Now she was the one sighing in frustration. “How else was I supposed to get you to come here?” 

“Uh.” By asking me?

“It all needed to fit together, so that way you wouldn’t have any suspicions. It’s a freaking surprise party, Patrick.”

“So…” I couldn’t even comprehend it all at the time. “You planned the whole restaurant experience, the refund, your Mom asking me to pick up your Dad, your Dad getting me to come inside his house, all because you wanted a clever way to get me to show up to my own surprise party?”

Amanda’s head was still ducked and lowered, but she nodded, still upset over my reaction. “Yea.”

“You went through all that trouble?”

“Trouble?” Amanda sniffled. “What trouble? I wanted to do it.”
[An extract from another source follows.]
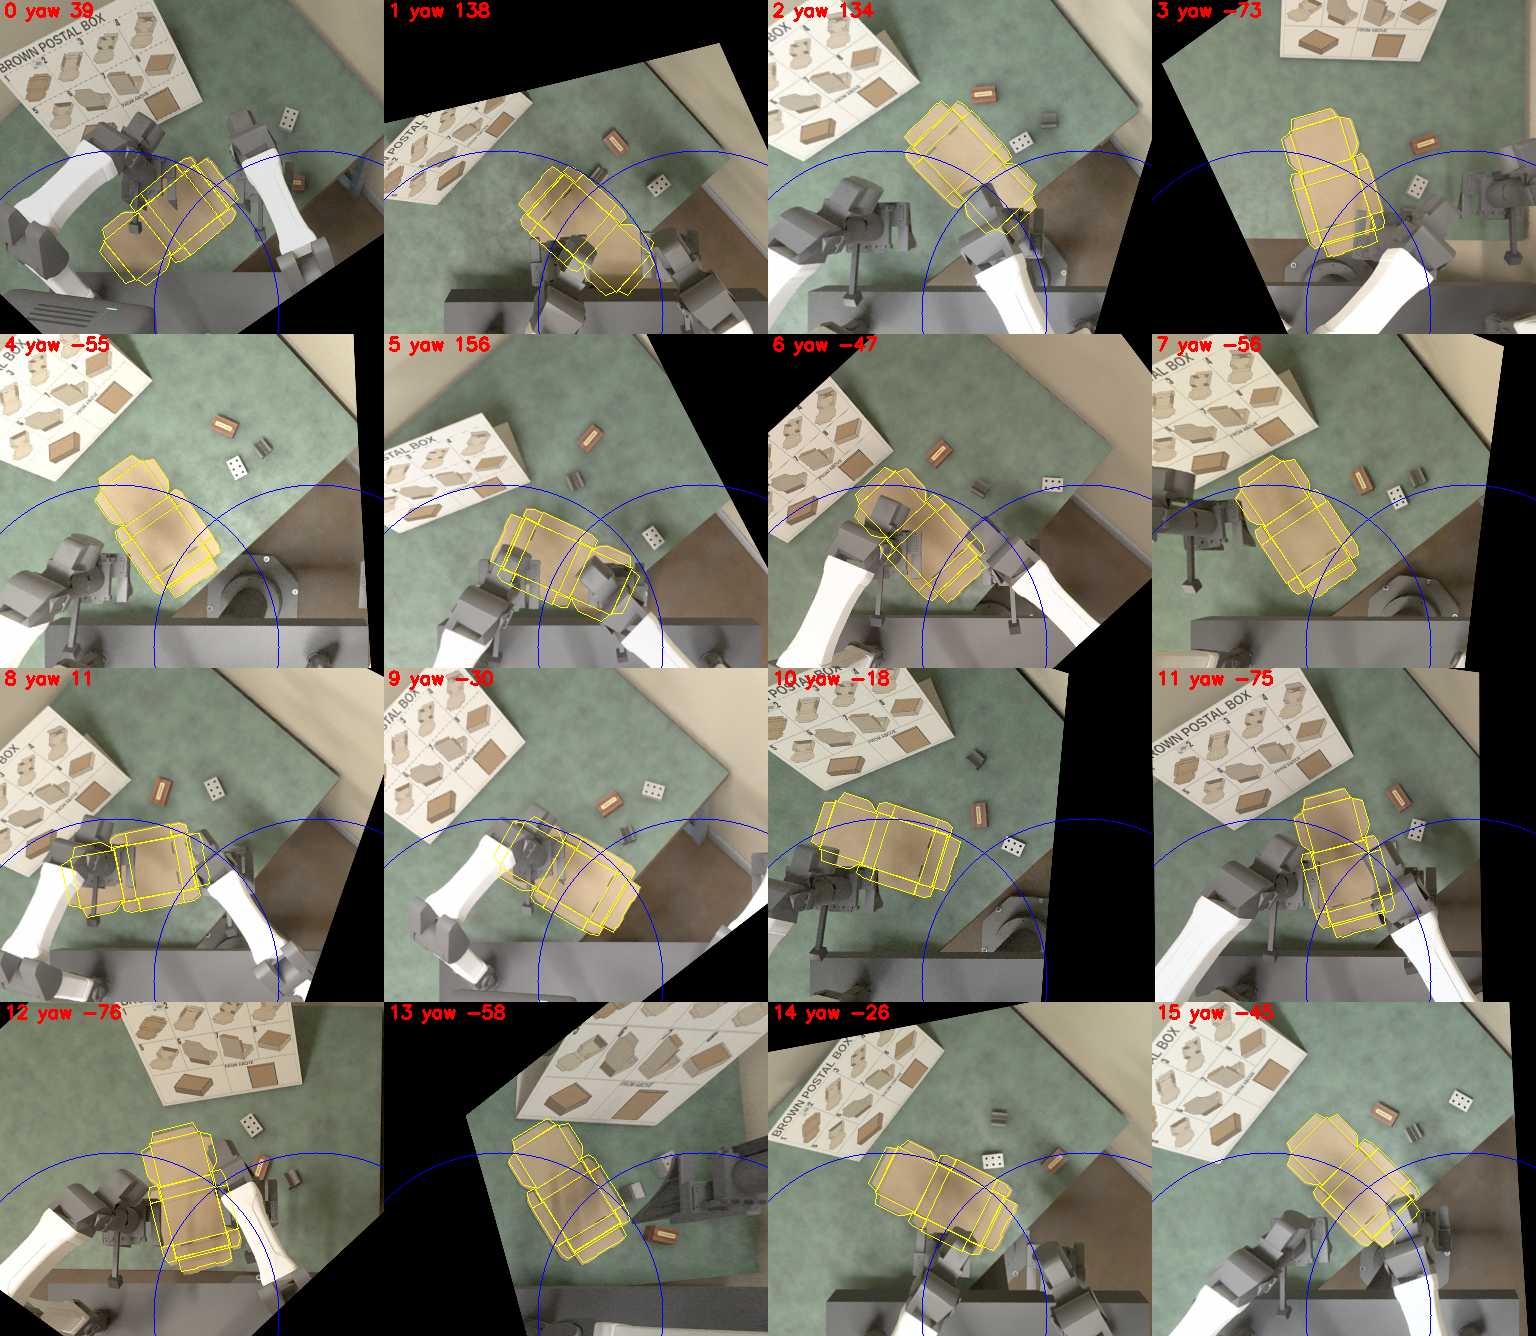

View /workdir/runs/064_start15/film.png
“That’s…” I was shocked about it all. I mean, here I was, so concerned about getting back home and becoming a hermit writer, while my girlfriend had meticulously and brilliantly tricked me into the biggest surprise I’d ever experienced with her.

She was about as evil in the way she orchestrated this whole party, as she was amazingly thoughtful about it.

What kind of a girlfriend goes through this much trouble for her neglectful boyfriend?

I couldn’t find the words to say to her at first. But I knew that they would eventually be put down on paper.

I lifted her chin up with my finger, kissing her and hugging her and thanking her a bunch of times.

“What’s that for?” she teared.

“Because,” I started, “I think you’ve just given me the story that I’ve been wanting to write.”